Frequently asked questions

What is a collar on FIZZ?
A collar on FIZZ is the collar strategy applied to FIZZ (stock). The strategy is structurally neutral (protective): A collar pairs long stock with a protective out-of-the-money put financed by a short out-of-the-money call, capping both tails of the position around the current spot. With FIZZ stock trading near $34.53, the strikes shown on this page are snapped to the nearest listed FIZZ chain strike and the premiums come straight from the end-of-day bid/ask midpoint.
How are FIZZ collar max profit and max loss calculated?
Max profit roughly equals short-call strike minus cost basis plus net premium; max loss roughly equals cost basis minus long-put strike minus net premium. Breakeven shifts by the net premium.

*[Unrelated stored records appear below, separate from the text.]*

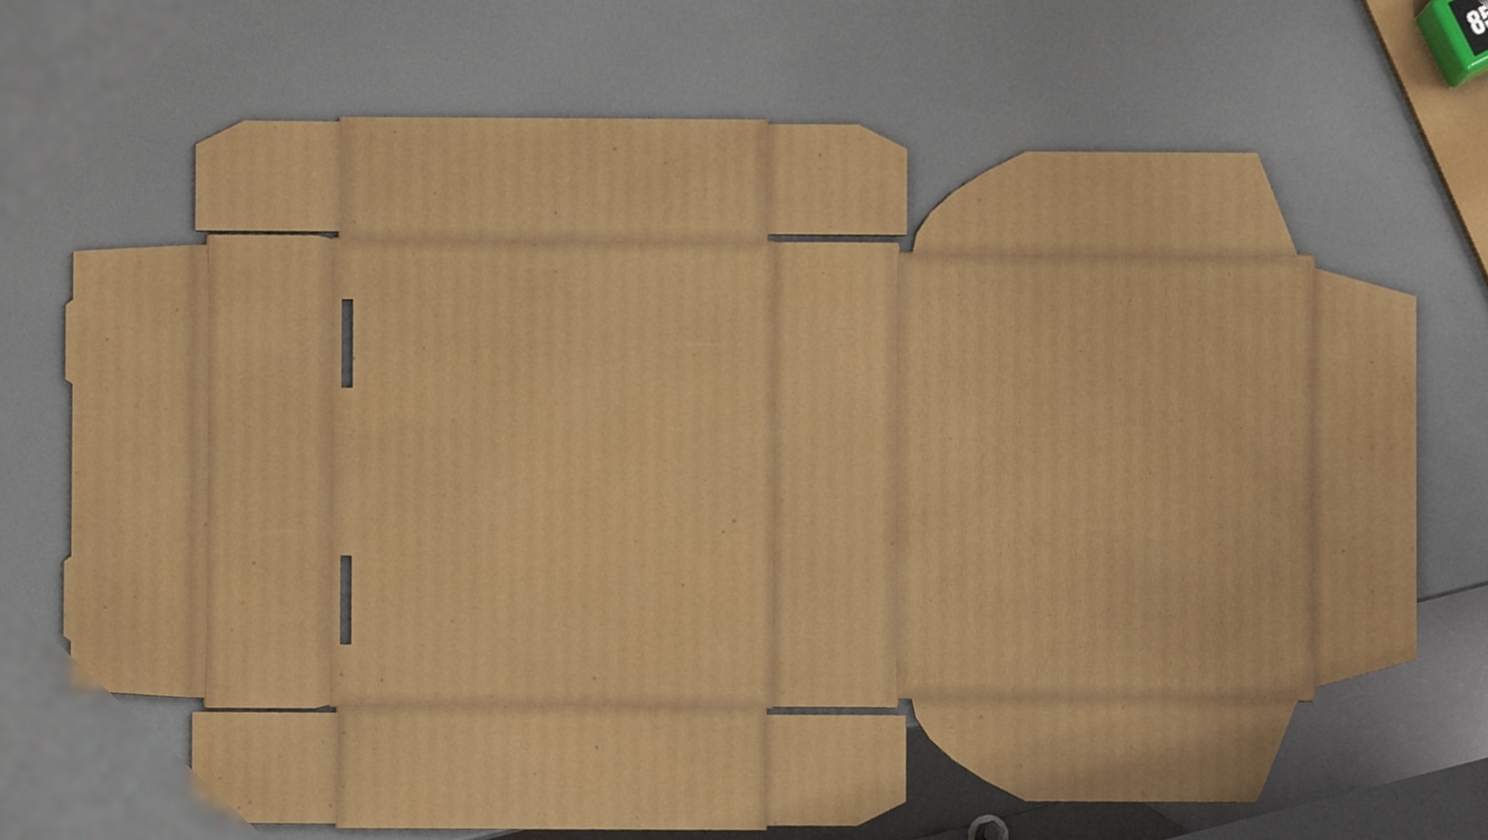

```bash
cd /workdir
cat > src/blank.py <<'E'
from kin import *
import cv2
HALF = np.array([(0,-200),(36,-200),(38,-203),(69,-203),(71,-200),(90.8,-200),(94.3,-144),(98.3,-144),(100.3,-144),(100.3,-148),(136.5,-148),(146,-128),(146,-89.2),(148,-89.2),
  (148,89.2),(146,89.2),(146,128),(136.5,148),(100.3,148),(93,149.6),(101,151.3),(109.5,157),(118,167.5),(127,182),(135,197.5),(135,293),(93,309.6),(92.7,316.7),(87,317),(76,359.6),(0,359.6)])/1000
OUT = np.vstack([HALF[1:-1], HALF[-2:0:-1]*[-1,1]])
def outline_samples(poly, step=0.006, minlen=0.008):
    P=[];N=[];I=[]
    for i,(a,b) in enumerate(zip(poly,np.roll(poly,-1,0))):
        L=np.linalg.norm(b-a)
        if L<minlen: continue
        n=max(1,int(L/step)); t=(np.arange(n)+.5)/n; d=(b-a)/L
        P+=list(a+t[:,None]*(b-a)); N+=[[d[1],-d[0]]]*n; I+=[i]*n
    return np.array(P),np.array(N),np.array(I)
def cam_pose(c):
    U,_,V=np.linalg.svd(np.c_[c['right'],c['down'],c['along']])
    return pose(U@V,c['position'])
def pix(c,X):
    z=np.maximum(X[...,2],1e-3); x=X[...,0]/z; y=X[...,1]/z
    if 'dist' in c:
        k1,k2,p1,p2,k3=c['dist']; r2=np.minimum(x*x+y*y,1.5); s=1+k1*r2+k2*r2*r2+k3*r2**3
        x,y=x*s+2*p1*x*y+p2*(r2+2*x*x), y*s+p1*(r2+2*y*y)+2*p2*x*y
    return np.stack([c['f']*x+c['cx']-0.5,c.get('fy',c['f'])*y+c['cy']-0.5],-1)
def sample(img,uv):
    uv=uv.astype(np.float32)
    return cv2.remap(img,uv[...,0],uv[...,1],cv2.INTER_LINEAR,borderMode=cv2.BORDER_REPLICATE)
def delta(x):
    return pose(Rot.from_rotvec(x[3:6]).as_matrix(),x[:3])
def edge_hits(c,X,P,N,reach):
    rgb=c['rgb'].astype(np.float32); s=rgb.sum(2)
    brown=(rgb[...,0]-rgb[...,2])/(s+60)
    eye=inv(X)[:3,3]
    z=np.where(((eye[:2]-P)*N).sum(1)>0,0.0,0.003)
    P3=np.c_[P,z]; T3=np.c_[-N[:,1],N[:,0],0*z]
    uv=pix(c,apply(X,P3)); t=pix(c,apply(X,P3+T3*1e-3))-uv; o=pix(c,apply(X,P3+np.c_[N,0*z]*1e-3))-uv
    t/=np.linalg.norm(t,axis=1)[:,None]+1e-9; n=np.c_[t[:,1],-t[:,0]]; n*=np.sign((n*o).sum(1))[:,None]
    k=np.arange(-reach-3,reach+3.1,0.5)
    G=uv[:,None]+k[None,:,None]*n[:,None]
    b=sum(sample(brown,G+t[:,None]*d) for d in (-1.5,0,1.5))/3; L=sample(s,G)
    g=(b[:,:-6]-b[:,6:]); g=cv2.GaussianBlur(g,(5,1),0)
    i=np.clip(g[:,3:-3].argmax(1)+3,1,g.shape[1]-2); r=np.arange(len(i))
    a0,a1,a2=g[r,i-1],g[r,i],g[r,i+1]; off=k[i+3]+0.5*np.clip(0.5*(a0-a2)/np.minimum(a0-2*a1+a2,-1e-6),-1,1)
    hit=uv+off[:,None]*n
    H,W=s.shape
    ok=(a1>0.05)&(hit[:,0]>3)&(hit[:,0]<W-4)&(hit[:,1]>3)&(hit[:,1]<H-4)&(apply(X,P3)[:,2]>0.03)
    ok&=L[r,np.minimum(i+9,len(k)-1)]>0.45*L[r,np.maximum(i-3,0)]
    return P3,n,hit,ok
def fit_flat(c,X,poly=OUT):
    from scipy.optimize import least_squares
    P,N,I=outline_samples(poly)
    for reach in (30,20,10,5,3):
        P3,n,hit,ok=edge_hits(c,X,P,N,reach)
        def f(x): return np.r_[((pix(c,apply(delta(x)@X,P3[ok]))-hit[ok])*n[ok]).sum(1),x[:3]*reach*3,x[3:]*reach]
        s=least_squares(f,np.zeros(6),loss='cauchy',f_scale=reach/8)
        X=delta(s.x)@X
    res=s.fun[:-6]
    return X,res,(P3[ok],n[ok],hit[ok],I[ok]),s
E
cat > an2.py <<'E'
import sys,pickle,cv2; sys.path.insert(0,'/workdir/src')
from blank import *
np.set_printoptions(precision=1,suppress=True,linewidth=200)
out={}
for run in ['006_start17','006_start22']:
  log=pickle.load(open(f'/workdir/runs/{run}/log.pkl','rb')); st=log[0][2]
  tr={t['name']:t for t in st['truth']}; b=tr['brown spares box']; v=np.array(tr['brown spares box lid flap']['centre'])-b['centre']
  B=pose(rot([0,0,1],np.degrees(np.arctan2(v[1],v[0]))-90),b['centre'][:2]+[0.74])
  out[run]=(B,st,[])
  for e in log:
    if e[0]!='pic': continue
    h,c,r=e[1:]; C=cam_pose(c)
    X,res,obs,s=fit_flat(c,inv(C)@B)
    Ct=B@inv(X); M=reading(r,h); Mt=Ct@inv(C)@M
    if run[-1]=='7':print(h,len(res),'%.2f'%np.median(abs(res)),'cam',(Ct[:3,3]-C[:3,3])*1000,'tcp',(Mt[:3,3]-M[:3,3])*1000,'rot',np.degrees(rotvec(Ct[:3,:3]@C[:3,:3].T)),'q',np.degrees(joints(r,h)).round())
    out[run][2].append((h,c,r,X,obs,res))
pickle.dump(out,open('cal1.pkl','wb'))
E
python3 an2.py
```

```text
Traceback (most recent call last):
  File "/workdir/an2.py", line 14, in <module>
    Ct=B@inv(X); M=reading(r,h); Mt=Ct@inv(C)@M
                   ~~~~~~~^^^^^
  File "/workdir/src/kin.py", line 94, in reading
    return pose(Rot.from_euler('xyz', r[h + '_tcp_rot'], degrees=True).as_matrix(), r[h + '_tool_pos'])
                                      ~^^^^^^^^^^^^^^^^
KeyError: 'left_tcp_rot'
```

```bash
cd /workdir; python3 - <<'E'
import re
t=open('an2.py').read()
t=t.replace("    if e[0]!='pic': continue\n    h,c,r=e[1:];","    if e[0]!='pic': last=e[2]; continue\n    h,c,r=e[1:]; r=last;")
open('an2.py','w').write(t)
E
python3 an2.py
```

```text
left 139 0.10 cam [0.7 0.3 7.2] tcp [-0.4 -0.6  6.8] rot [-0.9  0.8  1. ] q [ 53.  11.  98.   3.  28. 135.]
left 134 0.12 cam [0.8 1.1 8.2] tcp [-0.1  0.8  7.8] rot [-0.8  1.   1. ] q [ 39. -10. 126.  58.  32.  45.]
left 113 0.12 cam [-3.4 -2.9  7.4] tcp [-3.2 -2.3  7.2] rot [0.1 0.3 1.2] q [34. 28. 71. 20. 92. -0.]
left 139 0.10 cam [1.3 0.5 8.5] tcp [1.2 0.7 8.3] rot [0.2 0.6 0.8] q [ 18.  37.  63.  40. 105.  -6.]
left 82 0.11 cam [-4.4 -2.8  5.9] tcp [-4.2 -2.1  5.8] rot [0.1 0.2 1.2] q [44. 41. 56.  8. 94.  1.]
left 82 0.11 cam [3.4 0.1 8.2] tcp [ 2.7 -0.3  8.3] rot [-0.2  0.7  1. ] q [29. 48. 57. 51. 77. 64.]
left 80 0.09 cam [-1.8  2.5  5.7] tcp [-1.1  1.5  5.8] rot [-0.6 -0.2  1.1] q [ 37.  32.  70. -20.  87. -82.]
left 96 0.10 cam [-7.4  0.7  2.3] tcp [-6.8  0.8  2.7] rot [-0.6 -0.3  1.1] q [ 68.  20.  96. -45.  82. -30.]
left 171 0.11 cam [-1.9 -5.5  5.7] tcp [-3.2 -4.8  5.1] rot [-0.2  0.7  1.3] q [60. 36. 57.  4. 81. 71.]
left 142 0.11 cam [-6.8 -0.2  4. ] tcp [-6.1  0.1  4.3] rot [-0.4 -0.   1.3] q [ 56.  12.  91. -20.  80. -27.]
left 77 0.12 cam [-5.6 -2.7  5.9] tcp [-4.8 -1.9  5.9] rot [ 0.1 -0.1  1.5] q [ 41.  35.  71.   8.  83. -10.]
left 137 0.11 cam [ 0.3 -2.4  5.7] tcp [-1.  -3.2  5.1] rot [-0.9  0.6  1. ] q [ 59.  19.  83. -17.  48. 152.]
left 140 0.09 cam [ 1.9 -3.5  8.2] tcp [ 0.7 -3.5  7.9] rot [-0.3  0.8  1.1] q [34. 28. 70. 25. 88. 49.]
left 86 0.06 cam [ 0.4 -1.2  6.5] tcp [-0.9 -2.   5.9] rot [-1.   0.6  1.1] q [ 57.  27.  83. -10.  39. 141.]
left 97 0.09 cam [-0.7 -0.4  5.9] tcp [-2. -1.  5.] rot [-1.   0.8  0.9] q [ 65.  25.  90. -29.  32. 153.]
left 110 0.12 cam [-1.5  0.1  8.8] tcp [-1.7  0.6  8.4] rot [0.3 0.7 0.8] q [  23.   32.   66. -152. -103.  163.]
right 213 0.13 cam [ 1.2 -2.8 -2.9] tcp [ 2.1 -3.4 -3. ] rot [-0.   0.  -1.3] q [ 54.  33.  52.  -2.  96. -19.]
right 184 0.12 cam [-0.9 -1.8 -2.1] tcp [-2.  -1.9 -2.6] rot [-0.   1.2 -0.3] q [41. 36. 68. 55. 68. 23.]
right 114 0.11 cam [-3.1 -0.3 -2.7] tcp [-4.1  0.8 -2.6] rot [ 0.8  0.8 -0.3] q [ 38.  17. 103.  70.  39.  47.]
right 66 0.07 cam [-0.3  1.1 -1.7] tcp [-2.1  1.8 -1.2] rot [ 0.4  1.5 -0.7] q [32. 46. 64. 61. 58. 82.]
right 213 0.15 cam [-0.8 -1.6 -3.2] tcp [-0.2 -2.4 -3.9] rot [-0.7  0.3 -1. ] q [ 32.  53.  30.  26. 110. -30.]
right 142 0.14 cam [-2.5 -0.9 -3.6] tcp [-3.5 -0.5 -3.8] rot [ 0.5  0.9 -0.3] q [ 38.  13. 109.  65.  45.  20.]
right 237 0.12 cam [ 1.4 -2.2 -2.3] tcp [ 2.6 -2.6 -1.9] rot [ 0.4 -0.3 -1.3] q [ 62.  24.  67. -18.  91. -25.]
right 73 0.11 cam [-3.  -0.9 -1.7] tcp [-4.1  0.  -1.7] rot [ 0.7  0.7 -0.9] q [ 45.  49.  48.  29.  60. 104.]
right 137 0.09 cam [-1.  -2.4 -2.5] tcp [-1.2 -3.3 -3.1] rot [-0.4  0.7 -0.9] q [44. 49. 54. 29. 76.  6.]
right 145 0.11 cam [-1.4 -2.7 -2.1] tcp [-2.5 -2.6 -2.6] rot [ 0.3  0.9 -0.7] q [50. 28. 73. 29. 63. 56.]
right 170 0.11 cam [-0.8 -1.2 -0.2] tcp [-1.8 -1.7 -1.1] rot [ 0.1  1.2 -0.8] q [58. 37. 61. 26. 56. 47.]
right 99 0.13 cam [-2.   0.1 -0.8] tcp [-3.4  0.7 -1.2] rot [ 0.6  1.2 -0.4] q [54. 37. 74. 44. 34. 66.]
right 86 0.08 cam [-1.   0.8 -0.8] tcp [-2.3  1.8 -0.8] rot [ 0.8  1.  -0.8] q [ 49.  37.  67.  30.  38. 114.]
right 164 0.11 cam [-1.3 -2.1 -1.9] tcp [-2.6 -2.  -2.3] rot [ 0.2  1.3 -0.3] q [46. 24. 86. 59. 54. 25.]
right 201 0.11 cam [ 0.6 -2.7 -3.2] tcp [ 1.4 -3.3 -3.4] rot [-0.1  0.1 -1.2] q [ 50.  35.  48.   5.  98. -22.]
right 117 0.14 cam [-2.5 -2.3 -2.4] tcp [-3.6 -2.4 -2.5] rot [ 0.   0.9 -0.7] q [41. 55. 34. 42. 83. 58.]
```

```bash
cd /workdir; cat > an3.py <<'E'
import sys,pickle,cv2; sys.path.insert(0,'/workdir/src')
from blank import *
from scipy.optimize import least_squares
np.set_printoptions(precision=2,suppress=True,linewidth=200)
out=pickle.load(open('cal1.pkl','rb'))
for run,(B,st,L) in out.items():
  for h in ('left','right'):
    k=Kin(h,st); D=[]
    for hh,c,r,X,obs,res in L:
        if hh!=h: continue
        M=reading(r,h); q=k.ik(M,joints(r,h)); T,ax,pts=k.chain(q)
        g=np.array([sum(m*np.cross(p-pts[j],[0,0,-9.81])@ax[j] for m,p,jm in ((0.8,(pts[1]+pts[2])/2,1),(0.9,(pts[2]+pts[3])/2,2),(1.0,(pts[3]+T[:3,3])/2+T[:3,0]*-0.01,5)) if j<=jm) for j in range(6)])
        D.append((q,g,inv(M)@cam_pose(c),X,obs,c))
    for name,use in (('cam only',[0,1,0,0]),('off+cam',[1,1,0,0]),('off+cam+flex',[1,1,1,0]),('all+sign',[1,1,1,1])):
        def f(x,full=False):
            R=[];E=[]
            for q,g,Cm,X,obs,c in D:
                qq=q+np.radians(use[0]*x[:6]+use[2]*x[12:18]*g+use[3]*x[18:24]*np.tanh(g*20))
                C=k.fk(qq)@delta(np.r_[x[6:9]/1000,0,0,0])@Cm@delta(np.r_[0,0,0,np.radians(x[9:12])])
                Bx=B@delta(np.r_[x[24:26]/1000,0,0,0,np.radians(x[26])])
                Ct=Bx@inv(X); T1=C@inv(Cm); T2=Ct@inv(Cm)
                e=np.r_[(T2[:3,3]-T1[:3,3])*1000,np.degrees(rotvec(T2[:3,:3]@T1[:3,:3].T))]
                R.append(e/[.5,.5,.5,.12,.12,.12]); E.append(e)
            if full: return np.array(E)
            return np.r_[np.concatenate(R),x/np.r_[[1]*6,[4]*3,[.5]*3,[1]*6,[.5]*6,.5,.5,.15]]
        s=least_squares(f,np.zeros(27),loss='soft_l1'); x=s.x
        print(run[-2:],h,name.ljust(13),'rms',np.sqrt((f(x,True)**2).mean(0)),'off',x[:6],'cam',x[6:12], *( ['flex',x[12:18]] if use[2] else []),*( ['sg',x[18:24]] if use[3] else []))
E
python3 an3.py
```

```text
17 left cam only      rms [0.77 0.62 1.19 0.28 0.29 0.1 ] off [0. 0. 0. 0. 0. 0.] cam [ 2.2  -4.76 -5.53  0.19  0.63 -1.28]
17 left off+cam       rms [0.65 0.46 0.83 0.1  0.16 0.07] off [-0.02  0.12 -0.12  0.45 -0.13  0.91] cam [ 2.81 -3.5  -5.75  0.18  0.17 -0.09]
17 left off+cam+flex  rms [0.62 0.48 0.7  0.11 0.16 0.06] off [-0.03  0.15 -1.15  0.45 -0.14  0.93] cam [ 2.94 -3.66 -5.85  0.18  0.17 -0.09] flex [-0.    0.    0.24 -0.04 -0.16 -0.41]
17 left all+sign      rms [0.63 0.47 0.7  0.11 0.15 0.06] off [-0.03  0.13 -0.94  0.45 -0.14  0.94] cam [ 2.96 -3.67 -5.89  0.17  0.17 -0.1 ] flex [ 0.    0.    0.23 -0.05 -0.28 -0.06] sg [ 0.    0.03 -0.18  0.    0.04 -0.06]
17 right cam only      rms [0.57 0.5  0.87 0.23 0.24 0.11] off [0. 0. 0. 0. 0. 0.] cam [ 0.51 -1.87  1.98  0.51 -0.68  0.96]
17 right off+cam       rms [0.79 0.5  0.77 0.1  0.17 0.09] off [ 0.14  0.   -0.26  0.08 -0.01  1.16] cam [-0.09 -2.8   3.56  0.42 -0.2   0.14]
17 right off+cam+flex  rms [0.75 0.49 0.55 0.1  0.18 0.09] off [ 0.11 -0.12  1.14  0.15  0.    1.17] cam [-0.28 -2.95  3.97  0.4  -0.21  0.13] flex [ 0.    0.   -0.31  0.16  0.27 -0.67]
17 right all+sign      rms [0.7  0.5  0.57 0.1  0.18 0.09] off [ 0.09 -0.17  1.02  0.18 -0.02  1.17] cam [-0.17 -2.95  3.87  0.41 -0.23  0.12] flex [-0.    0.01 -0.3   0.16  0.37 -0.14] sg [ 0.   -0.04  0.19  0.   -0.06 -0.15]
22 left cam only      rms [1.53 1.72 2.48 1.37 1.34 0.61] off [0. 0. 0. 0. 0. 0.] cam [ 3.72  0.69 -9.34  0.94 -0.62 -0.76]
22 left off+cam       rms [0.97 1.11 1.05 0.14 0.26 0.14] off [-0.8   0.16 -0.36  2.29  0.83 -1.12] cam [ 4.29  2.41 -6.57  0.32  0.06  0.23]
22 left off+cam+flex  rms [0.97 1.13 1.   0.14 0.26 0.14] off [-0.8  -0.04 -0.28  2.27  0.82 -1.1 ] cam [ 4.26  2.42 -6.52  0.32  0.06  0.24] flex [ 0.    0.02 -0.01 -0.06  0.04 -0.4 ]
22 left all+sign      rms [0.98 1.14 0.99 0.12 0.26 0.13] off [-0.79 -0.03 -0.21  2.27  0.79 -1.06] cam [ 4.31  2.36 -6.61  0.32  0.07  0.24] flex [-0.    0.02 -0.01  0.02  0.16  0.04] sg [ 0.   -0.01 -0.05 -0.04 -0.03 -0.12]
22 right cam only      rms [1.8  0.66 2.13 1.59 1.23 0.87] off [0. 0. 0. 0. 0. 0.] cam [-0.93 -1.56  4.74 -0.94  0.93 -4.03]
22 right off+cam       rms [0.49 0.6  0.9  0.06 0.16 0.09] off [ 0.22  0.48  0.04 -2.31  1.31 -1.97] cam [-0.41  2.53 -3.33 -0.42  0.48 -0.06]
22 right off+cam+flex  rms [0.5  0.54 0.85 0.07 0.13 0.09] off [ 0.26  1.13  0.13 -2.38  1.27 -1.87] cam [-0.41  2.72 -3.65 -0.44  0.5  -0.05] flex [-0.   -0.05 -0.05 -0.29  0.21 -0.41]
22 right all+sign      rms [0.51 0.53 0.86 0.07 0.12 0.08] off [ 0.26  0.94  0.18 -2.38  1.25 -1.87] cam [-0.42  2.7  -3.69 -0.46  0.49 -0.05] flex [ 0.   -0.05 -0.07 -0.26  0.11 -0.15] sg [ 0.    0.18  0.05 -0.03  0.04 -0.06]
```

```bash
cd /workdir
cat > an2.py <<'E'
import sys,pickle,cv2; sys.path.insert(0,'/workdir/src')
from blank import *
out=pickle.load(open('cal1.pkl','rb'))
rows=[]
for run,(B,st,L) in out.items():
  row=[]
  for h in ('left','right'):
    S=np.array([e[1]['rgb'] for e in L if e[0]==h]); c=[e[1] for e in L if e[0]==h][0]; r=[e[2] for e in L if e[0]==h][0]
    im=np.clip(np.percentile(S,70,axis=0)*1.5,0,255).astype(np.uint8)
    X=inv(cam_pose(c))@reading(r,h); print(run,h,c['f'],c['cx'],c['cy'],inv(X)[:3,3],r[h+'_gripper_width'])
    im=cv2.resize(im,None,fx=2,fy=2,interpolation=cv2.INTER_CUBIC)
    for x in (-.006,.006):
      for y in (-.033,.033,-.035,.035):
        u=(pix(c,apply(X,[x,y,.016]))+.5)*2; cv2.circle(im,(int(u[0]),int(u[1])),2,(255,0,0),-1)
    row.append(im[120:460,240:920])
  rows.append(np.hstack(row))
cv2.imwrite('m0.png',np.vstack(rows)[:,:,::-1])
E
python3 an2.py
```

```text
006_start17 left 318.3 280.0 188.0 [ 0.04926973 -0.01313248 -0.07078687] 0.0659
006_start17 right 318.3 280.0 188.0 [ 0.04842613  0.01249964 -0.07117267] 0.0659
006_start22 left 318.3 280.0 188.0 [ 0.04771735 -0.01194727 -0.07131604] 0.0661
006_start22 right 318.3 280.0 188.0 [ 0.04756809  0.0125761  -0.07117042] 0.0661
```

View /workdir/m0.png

For the FIZZ collar priced from the end-of-day chain at a 30-day expiry (ATM IV 17.60%), the computed maximum profit is unbounded per contract and the computed maximum loss is unbounded per contract. Live intraday quotes will differ as the chain moves through the trading session.
What is the breakeven for a FIZZ collar?
The breakeven for the FIZZ collar priced on this page is no defined breakeven on the modeled curve at expiration, derived from end-of-day chain premiums. Breakeven is the underlying price at which the strategy's P&L crosses zero ignoring transaction costs and assignment risk. The current FIZZ market-implied 1-standard-deviation expected move is approximately 5.05%; if the move sits well outside the breakeven distance, the structure's risk-reward becomes correspondingly tighter.
When should you consider a collar on FIZZ?
Collars on FIZZ hedge an existing long FIZZ stock position; the long put sets a floor while the short call finances it, often run as a near-zero-cost hedge during expected volatility windows.
How does current FIZZ implied volatility affect this collar?
FIZZ ATM IV is at 17.60% with IV rank near 0.90%, which is on the low end of its 1-year range. Premium-buying structures (long call, long put, debit spreads) are relatively cheap in this regime; premium-selling structures collect less credit per unit risk.